NO WRITER ATTRIBUTED

Yale University held a meeting some time ago, and appointed a committee to draft a constitution for the athletic associations, this of course was an outcome of the discussion over the "undergraduate rule." The committee have reported several rules regarding eligibility on the various university teams, which they wish to incorporate in all the constitutions. The committee ask that a vote of the university be taken on these suggestions, by ballot, before Wednesday June 28.

The rules are as follows:

1. That no man be eligible for a Yale team who has ever received any pecuniary profit by reason of his connection with athletics.

2. That no man be eligible for a Yale team who is not a candidate for a degree in a course requiring at least two years residence and attendance upon not less than eight hours of recitations or lectures per week.

3. That no man be eligible for a Yale team, who, if not a freshman in the academic or scientific department, has not been in attendance one full year at the university and satisfactorily passed the examinations for advance with his class.

4. That man be no eligible for a Yale team who has represented any college or university on its team four or more years.

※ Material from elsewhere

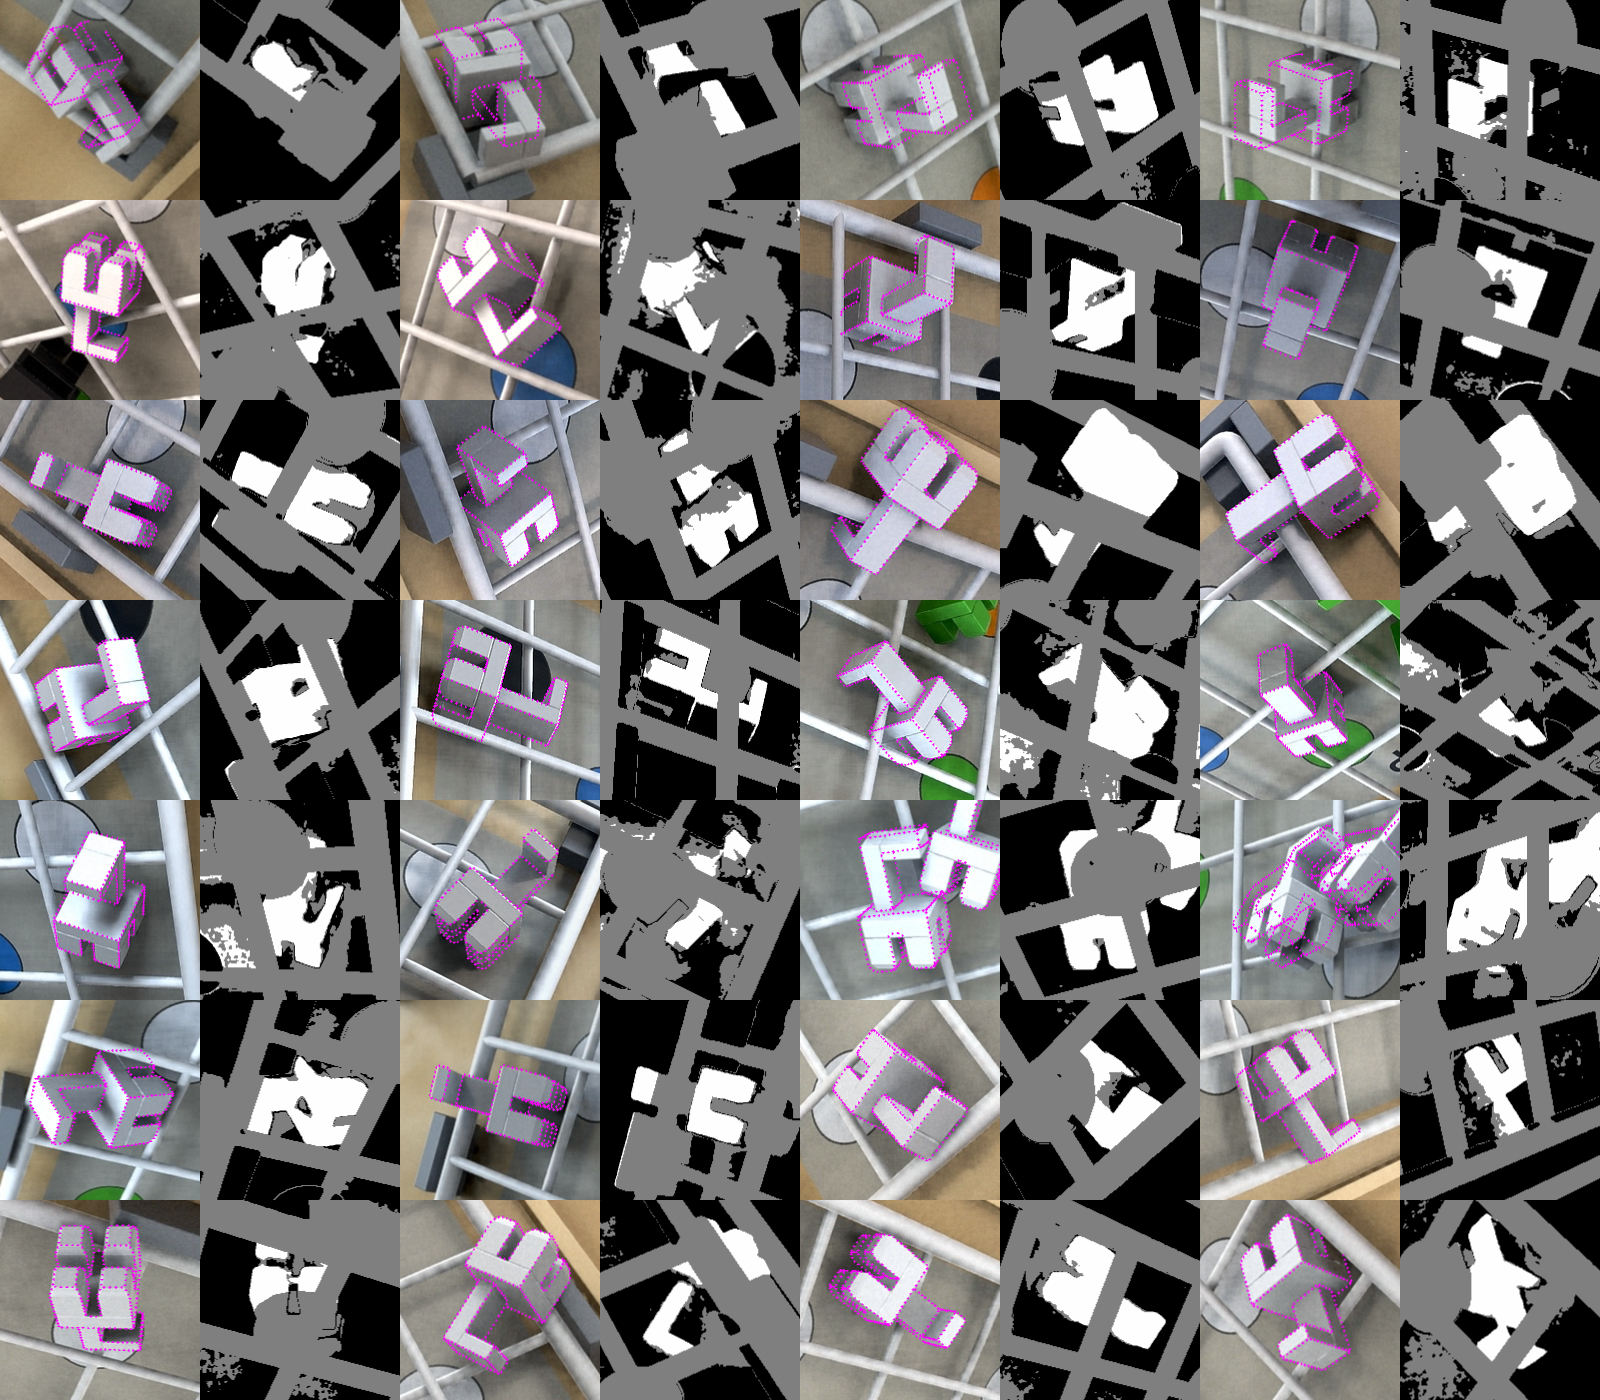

5. That no man who has been dropped from his class for neglect of his studies be eligible for a Yale team until the beginning of the next academic year.

The first rule is practically an abridgment of the of an amateur as adopted by Harvard. The second, third and fifth are all embraced in Harvard's rule headed "Bona Fide Students." The only change is that the Harvard rule says nothing about how long a course a candidate for an athletic team must be taking, though the two years required at Yale are practically required here on account of the rule compelling students from other colleges and special students to have completed one full year's work and to be bona fide students pursuing work for another full year Yale's fourth rule is exactly the same as Harvard's "Time Limit" rule. If the above rules are agreed upon by the students at Yale, the two universities will then have regulations practically identical, and what is more, specifice regulations that can determine without any question a player's eligibility.